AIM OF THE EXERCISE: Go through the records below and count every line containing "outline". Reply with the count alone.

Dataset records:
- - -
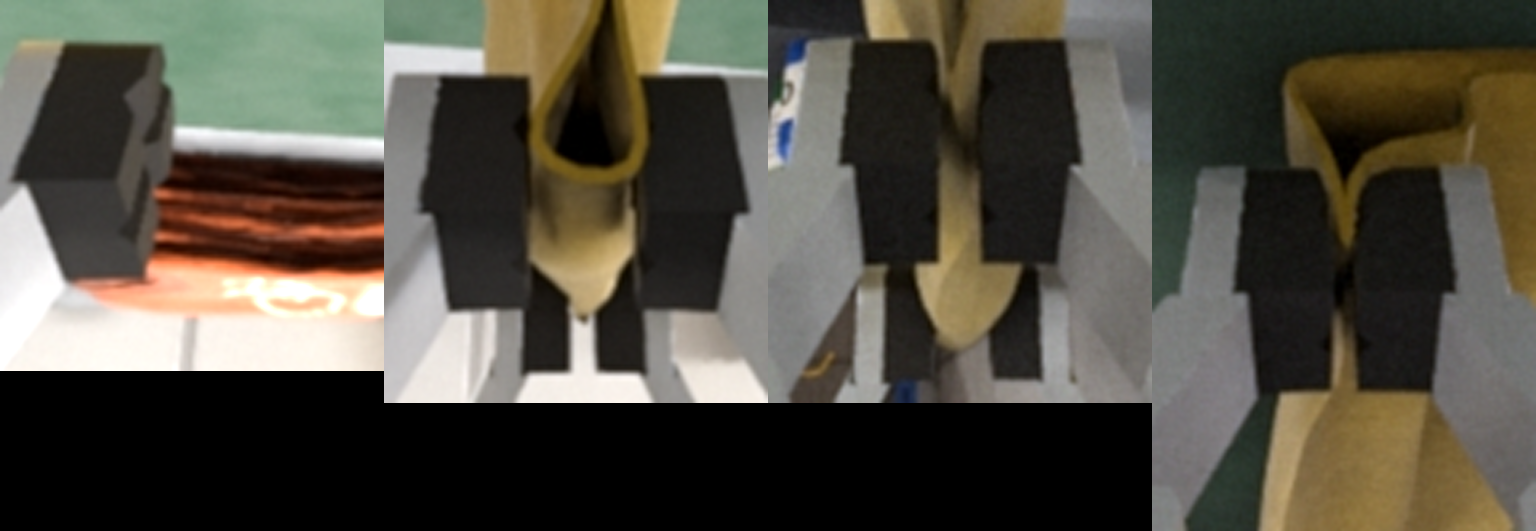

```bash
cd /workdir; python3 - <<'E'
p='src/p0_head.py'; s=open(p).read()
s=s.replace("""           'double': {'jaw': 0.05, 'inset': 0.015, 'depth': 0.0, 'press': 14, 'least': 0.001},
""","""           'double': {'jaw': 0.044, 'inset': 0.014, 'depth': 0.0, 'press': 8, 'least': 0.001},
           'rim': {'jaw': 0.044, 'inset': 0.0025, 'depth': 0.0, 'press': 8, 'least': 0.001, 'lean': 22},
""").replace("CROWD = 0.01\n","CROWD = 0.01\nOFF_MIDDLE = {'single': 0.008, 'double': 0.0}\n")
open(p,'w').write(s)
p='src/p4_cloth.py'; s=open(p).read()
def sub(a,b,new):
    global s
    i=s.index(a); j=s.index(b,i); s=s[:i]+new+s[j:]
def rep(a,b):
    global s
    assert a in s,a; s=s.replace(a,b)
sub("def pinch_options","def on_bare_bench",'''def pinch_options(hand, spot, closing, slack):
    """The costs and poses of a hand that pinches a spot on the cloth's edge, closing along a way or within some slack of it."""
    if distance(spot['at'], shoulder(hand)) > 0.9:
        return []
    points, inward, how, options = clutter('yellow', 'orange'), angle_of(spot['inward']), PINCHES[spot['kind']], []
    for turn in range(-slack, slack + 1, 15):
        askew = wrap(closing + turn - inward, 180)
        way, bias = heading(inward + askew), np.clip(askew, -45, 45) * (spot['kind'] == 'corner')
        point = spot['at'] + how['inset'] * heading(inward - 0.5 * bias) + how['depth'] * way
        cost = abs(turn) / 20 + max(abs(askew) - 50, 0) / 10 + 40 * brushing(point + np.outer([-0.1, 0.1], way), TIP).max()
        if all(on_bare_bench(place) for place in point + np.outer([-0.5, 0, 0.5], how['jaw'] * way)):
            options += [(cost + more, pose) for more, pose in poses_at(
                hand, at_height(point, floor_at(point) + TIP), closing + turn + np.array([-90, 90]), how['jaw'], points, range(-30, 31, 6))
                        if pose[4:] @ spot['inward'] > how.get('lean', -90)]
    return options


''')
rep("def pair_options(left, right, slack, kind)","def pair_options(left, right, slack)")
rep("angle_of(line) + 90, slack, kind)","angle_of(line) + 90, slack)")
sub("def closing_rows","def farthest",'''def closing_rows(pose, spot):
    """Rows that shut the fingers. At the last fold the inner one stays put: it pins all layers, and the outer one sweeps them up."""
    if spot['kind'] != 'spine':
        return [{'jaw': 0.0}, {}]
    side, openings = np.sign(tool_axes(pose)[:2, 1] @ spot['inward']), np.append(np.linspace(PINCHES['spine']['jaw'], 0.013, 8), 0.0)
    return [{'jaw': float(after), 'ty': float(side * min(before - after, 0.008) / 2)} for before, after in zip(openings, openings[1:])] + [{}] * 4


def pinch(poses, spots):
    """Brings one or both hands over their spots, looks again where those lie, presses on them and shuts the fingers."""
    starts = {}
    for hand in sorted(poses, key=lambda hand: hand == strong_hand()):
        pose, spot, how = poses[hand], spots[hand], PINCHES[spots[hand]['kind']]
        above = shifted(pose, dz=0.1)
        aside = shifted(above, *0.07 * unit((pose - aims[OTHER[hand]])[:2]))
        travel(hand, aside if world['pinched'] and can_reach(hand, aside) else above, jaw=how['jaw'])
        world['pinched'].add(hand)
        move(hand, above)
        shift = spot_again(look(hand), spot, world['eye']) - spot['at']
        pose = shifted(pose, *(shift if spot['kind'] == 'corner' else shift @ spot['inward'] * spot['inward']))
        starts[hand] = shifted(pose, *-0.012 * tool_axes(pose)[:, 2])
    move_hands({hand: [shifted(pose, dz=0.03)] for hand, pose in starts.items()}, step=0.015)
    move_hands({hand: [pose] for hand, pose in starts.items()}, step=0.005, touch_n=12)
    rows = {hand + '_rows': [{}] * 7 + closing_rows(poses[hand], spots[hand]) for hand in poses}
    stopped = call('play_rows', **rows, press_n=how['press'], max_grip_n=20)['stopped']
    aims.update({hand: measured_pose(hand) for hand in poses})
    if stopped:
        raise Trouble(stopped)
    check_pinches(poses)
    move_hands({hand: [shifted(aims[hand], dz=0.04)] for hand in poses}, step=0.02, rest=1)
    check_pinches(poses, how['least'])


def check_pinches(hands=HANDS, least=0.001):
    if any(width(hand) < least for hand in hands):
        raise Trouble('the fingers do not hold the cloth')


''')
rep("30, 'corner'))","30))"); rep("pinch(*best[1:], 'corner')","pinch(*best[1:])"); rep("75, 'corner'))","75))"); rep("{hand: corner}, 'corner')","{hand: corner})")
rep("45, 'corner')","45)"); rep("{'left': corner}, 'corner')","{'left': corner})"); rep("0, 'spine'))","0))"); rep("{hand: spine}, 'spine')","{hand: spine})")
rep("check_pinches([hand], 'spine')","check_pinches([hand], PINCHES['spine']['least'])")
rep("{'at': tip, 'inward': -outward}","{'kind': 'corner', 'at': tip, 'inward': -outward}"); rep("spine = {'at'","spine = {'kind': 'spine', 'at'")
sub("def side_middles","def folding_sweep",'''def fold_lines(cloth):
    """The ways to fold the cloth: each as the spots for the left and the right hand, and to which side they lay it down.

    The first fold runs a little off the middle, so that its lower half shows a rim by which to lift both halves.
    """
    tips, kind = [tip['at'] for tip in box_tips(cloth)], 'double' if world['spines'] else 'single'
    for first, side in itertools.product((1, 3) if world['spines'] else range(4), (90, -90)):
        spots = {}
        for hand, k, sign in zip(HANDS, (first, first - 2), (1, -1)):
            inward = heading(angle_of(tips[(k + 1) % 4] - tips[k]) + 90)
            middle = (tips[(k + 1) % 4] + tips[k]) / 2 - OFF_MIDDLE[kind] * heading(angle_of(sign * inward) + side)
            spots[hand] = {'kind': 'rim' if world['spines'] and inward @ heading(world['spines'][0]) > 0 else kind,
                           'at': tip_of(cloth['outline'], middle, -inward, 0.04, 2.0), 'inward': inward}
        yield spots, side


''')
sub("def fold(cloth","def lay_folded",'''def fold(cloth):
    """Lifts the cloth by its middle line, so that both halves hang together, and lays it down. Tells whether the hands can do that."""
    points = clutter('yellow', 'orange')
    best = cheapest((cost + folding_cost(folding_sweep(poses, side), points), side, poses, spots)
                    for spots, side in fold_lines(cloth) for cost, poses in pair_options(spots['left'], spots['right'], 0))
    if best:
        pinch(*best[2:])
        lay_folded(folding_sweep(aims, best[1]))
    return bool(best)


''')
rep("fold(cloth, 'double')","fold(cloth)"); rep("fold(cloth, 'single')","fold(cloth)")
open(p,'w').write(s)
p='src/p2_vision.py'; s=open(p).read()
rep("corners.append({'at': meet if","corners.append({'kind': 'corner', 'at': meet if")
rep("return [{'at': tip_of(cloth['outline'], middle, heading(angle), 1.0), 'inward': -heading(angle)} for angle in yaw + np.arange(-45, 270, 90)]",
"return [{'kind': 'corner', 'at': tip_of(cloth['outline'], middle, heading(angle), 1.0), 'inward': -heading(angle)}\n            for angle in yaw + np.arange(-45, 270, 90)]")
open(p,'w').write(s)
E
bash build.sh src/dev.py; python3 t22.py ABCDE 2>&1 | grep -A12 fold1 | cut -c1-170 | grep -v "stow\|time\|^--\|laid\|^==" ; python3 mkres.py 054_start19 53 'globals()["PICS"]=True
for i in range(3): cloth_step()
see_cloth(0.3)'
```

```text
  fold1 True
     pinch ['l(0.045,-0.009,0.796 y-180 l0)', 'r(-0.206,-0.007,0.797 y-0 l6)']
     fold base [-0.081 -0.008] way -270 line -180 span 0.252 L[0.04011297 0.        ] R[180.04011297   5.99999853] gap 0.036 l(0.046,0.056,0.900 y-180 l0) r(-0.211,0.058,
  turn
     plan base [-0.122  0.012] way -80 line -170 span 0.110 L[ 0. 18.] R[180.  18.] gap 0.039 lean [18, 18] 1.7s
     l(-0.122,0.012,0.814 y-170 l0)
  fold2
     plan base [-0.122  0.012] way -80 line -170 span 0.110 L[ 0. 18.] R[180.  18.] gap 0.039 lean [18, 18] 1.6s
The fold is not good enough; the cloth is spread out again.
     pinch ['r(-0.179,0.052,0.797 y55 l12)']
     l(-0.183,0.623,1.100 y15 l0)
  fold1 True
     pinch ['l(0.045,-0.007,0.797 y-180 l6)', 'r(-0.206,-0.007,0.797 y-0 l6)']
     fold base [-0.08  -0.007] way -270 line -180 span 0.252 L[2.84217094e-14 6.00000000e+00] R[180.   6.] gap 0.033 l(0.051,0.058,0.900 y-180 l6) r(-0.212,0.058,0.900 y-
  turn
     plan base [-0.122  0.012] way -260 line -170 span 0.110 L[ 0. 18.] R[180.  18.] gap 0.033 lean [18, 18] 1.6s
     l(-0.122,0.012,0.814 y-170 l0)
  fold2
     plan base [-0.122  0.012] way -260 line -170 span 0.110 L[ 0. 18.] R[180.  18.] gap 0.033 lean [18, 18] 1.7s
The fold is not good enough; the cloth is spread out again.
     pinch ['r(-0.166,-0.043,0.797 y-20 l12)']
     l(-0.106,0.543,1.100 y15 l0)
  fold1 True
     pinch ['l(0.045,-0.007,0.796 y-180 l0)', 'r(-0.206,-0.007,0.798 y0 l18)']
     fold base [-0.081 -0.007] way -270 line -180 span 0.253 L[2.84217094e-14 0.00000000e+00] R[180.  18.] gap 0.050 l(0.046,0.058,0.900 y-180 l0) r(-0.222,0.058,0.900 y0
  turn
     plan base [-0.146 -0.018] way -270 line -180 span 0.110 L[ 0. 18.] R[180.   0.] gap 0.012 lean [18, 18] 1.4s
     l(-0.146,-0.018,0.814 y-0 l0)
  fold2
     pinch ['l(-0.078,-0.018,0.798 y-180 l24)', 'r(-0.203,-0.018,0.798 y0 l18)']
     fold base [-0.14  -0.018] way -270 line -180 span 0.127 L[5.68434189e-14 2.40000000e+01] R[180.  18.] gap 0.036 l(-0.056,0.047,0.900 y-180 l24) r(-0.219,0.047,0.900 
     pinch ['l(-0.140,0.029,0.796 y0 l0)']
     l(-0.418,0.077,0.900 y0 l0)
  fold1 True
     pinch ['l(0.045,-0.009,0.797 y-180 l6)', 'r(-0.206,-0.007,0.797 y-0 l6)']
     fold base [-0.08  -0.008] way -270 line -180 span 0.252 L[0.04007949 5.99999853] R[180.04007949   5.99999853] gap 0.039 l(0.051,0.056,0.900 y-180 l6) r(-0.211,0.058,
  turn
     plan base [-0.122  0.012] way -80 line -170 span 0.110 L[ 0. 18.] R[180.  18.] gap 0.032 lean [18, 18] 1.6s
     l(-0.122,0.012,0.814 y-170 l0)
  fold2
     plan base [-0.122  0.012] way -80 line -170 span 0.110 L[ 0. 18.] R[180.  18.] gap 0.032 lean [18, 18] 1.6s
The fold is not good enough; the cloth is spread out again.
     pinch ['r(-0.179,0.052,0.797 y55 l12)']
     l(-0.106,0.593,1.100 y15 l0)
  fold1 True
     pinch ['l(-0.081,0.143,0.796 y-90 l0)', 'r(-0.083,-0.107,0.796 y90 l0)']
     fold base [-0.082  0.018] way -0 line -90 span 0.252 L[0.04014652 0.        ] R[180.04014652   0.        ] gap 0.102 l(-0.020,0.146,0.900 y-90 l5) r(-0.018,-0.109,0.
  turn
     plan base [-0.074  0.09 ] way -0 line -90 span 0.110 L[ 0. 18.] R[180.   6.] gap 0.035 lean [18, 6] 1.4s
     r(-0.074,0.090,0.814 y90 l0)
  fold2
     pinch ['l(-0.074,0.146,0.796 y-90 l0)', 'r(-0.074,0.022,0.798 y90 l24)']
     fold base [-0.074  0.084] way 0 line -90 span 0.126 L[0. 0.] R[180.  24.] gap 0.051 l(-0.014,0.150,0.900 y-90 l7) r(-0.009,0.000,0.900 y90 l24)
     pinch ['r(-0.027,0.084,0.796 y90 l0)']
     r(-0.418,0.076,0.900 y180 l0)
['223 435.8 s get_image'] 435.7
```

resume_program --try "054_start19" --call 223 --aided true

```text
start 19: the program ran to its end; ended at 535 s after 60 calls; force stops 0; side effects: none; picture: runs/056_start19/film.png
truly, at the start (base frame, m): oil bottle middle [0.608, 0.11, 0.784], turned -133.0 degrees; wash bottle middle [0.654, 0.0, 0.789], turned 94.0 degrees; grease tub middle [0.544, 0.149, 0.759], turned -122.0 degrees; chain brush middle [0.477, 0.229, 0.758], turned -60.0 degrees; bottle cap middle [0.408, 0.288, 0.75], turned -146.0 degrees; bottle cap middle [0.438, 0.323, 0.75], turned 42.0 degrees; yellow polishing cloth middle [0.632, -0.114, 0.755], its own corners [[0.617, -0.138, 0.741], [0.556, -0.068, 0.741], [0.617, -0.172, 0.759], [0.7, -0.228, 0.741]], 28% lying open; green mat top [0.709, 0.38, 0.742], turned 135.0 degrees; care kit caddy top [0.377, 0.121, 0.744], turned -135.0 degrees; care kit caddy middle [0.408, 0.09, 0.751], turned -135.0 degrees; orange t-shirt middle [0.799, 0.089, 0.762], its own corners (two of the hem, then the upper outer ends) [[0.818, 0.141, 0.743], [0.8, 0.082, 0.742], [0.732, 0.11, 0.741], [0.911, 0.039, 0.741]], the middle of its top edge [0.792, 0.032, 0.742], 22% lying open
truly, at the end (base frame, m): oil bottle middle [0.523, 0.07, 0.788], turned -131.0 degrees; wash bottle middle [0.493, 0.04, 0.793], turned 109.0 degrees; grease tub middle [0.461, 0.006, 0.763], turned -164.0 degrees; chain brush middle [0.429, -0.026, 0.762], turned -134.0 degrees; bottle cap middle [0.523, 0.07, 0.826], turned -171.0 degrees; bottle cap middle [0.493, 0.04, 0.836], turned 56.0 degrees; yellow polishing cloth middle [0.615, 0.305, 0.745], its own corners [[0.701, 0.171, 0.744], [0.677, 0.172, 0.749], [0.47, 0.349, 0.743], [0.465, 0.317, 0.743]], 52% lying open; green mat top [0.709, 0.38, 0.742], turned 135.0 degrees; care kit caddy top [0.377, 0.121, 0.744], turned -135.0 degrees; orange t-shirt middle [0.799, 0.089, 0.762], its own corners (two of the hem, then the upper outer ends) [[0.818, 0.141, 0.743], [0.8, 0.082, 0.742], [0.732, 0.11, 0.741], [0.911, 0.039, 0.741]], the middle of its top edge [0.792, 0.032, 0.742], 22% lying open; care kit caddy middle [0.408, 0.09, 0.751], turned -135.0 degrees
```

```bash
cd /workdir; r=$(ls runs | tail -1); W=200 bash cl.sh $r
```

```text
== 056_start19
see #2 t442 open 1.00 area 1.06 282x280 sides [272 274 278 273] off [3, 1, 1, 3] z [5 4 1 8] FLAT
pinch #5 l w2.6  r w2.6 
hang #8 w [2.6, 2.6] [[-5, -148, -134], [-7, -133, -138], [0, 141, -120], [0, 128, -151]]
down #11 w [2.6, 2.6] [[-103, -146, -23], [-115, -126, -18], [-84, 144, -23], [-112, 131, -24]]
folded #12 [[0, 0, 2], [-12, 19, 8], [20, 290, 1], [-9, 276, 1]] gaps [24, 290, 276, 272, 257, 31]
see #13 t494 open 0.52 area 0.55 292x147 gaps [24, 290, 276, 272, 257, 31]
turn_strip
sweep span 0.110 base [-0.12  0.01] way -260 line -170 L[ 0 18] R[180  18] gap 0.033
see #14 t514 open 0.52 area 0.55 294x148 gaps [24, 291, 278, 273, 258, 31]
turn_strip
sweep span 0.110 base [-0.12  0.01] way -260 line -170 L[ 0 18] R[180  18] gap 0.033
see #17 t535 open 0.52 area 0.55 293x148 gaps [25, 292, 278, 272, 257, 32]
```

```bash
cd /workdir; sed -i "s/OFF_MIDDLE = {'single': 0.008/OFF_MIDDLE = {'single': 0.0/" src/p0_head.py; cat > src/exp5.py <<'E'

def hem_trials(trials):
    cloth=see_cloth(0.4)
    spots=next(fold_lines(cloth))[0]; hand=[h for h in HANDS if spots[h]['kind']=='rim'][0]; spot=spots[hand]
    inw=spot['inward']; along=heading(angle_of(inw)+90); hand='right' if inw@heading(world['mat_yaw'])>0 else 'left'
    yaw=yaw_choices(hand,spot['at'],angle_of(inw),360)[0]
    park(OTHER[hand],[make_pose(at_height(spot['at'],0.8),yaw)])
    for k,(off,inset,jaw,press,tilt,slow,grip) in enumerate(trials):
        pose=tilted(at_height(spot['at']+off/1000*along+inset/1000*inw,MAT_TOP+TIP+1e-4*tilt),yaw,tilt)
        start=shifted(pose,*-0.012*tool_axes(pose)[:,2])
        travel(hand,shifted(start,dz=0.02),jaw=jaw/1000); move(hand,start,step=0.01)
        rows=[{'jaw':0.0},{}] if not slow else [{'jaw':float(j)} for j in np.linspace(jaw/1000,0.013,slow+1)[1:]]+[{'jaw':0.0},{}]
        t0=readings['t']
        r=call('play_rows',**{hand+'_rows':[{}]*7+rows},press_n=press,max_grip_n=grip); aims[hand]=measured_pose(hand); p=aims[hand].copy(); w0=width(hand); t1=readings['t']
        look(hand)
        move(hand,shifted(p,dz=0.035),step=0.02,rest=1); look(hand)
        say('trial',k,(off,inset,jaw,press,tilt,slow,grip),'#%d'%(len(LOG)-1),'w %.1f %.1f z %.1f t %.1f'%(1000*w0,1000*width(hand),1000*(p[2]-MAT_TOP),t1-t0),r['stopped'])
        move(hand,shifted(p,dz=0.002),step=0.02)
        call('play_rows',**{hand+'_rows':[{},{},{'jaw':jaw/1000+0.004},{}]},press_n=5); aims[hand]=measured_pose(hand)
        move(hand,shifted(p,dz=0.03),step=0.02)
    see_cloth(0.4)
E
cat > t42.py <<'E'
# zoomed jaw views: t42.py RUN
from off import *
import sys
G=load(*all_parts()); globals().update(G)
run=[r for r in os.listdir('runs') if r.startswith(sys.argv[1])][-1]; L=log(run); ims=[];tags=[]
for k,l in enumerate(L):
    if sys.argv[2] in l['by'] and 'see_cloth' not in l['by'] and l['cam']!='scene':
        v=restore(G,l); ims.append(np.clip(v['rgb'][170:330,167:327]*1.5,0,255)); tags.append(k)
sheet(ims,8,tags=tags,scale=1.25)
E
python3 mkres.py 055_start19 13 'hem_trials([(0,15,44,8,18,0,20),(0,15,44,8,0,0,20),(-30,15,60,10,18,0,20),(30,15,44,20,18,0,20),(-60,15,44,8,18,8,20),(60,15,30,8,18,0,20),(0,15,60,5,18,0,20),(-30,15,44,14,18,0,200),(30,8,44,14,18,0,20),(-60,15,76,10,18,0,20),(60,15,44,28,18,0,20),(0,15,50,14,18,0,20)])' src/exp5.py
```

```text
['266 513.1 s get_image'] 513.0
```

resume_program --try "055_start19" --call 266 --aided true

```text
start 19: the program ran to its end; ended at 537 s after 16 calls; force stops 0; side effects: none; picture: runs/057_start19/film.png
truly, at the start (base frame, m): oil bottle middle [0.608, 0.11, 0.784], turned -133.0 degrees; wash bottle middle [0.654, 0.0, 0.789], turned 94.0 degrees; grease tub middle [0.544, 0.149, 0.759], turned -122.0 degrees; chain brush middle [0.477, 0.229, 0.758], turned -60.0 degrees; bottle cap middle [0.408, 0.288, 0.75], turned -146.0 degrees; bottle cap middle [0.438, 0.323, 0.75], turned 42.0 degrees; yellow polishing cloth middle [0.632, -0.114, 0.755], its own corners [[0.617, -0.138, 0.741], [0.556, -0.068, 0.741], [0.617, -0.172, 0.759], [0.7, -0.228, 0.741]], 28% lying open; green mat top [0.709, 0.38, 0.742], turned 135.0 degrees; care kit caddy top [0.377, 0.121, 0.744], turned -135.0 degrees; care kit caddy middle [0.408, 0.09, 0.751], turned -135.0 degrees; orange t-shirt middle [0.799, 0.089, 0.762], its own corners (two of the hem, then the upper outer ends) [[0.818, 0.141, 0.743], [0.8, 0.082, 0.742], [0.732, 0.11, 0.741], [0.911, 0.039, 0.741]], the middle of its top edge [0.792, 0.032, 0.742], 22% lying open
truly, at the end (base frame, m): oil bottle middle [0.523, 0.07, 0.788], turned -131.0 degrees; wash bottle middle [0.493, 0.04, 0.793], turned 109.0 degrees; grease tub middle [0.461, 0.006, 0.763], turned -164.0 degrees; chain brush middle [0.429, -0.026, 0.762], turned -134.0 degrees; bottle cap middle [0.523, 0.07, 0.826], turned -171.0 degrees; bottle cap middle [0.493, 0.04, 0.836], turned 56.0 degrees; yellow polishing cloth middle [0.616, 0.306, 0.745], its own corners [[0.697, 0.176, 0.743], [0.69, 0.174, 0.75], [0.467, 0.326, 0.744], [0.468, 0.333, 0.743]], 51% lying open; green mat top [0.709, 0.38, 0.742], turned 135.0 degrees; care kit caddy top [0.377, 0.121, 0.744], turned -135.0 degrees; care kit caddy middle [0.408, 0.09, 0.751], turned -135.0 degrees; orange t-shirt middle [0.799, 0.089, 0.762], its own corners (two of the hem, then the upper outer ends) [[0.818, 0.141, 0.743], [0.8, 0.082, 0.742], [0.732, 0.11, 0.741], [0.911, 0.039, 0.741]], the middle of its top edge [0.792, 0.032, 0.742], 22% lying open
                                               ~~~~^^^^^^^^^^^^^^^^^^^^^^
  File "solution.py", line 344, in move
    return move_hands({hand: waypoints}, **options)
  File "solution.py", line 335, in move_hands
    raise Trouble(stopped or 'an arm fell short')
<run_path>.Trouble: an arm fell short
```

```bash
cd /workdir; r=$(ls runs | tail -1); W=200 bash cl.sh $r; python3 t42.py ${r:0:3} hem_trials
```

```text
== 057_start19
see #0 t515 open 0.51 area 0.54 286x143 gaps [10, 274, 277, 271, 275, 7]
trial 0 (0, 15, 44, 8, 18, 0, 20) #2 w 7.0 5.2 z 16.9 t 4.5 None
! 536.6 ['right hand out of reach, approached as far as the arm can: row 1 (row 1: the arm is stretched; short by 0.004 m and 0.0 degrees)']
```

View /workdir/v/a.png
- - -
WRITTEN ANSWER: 3